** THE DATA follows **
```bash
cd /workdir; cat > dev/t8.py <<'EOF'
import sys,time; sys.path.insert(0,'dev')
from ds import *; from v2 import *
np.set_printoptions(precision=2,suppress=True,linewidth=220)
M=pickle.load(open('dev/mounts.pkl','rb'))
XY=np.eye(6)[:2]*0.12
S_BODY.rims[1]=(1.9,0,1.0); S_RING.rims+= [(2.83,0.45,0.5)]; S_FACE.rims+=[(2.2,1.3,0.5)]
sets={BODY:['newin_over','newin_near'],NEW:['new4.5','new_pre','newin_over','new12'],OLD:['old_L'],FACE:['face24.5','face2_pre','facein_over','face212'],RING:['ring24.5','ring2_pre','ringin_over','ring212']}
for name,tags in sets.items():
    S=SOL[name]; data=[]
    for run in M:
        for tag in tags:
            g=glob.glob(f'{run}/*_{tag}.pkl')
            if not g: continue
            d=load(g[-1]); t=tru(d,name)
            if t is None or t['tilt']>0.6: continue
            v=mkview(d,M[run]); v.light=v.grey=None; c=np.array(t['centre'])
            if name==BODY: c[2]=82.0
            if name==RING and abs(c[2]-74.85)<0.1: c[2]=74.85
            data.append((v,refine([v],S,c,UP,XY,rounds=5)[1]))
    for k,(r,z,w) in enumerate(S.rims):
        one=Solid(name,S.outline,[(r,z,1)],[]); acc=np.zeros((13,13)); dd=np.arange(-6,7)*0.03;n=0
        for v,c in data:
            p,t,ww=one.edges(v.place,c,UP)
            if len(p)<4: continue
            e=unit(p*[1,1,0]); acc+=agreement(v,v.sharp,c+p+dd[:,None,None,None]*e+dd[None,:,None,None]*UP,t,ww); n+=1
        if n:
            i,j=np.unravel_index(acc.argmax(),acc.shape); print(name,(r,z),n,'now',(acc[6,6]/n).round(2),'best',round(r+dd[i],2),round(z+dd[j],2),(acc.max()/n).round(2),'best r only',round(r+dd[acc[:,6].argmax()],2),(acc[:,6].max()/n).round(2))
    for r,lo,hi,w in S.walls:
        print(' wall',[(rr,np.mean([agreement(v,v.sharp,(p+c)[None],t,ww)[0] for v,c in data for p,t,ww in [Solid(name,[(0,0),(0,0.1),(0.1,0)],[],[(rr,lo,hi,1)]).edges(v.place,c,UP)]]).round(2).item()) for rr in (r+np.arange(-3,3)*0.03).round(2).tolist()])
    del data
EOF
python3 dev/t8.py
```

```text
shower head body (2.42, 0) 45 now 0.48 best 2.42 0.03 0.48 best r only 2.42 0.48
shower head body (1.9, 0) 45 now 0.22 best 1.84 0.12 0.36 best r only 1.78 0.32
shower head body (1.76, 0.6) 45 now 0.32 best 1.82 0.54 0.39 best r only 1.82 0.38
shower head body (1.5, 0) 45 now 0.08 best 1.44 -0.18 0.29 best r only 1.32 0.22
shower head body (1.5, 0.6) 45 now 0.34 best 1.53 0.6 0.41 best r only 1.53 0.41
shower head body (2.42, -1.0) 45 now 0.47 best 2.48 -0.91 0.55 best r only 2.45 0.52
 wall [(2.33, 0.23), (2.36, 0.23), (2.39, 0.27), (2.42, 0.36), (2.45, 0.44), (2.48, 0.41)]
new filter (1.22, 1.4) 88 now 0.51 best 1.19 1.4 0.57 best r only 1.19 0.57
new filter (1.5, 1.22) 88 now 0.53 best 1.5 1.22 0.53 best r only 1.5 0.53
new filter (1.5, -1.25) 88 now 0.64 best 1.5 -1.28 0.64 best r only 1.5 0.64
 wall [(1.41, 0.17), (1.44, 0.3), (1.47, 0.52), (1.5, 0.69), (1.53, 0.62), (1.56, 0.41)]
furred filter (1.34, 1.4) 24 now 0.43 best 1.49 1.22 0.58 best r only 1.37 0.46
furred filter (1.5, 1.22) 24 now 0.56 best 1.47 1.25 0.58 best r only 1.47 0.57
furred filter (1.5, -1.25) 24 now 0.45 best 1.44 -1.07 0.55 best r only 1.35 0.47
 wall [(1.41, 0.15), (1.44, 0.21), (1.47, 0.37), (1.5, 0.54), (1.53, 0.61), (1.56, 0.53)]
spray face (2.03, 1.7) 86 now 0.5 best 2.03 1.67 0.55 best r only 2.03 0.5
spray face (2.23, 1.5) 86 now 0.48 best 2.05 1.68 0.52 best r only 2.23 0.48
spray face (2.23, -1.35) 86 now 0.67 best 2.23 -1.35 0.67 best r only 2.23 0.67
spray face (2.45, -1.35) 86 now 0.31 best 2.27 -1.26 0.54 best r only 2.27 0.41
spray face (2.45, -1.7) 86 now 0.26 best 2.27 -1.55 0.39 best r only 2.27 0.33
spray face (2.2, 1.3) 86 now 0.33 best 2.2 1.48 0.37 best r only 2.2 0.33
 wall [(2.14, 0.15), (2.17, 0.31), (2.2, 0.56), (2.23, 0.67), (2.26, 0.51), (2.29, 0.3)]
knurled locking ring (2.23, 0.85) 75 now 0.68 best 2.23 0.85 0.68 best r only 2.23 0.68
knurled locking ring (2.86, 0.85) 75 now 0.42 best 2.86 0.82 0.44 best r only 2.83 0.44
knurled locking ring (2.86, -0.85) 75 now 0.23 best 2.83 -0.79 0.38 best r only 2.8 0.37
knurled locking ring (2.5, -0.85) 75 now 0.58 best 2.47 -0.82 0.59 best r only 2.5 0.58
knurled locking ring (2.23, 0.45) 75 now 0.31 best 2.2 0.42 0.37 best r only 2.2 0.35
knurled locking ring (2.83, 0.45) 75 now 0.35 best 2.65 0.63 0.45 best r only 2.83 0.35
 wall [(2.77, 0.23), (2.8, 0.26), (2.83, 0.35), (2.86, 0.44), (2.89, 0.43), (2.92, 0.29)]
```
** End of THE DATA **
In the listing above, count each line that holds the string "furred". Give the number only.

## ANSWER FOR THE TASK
3